The couple met on campus in 1987, shortly before Abdool Karim left to pursue a Master's degree in Epidemiology at Columbia University in New York. They kept in touch, with Abdool Karim proposing marriage over the phone. In January 1988, they married in Durban and returned to New York together.

Today, CAPRISA's reception area bears witness to the scientific power couple's contributions. Walls are lined with awards and printed copies of journal articles, cabinets are packed with trophies. In the reception area, visitors are greeted by a large metal rendition of French sculptor Auguste Rodin's "The Thinker": a man sitting on a rock leaning forward, chin cupped in his hand as if deep in thought.

Inspiration: Spider-Man creator Stan Lee

Inside Abdool Karim's office on a boardroom table, there is another smaller sculpture of "The Thinker" alongside a small bust of Nelson Mandela and a figurine of Marvel Comics creator Stan Lee, who conceptualised Spider-Man. These three items, he says, encapsulate their philosophy of excellence at CAPRISA.

"So, we are a thinking organisation," he says. "That's what we do. Thinking, but plus imagination. Because what does it take to dream up Spider-Man? I mean, its imagination on steroids." Referring to the bust of Mandela, he stresses the importance of purpose, creating scientific output that betters society.

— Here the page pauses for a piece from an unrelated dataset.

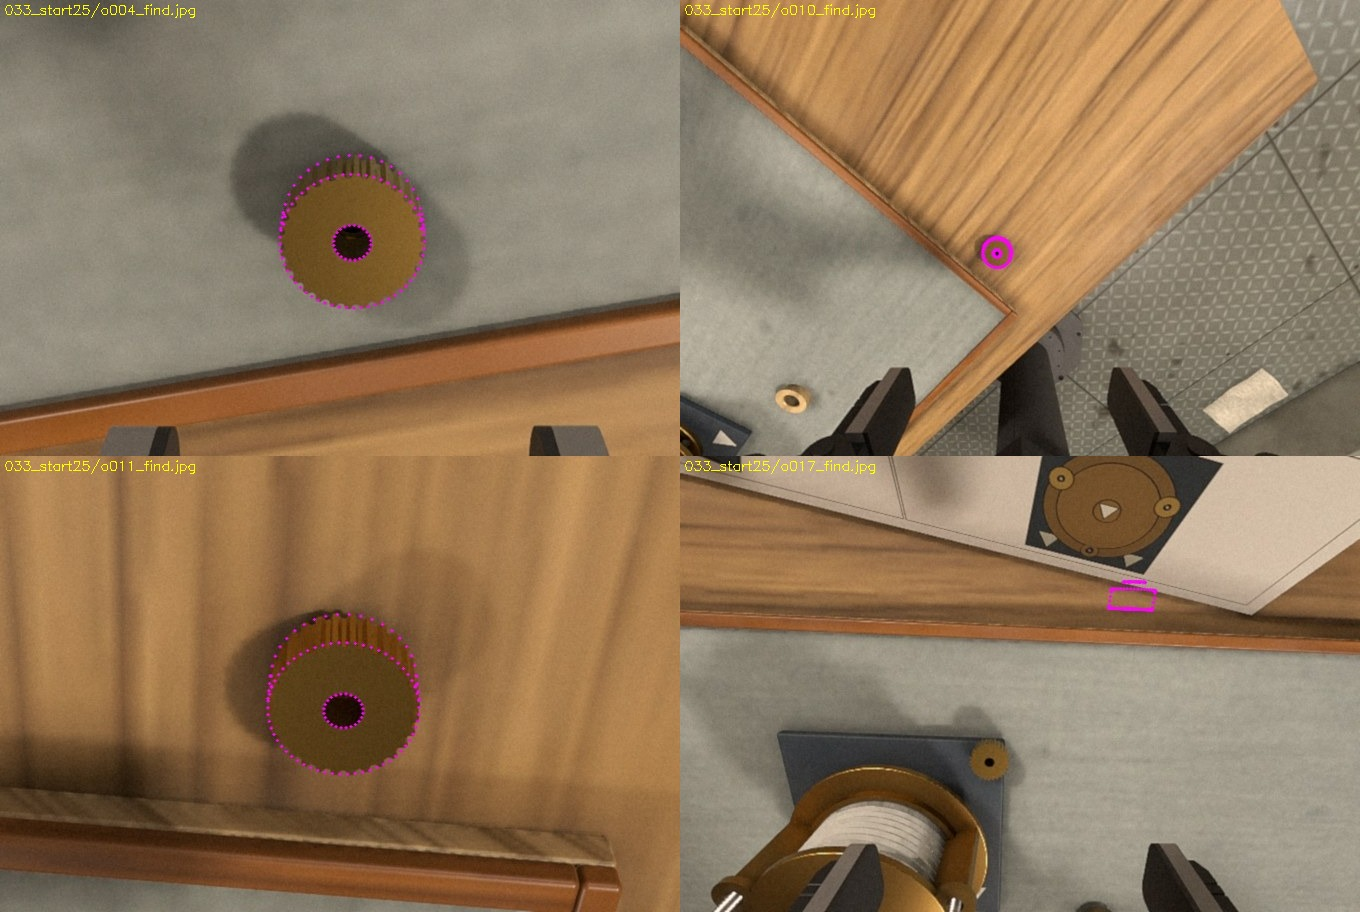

Abdool Karim concludes his 2023 book "Standing up for Science", calling for scientific solidarity across borders. "Most of us in global health appreciate that, as humanity, our greatest hope in mitigating the impact of future pandemics lies in working together," he writes.

This observation would seem especially prescient two years later when the global HIV response was rocked by sudden disruptions in aid from the United States. In a Spotlight op-ed published in November 2025, Abdool Karim writes: "While the US government is perfectly entitled - as it sees fit - to stop funding for any of its projects, the deliberate disruptiveness of its implementation was sadly designed to be cruel".

But far from wallowing in the setback of the aid cuts, his op-ed showed an eagerness to chart a more sustainable way forward. That problem-solving energy is again on ample display in his interview with Spotlight, as it also is in his book. Rather appropriately in light of his long career, he ends the book with the words: "Science represents one of the most powerful tools we have to help change the world for the better. That is an idea worth standing up for."

Disclosure: The Gates Foundation is mentioned in this article. Spotlight receives funding from the Gates Foundation, but is editorially independent - an independence that the editors guard jealously. Spotlight is a member of the South African Press Council.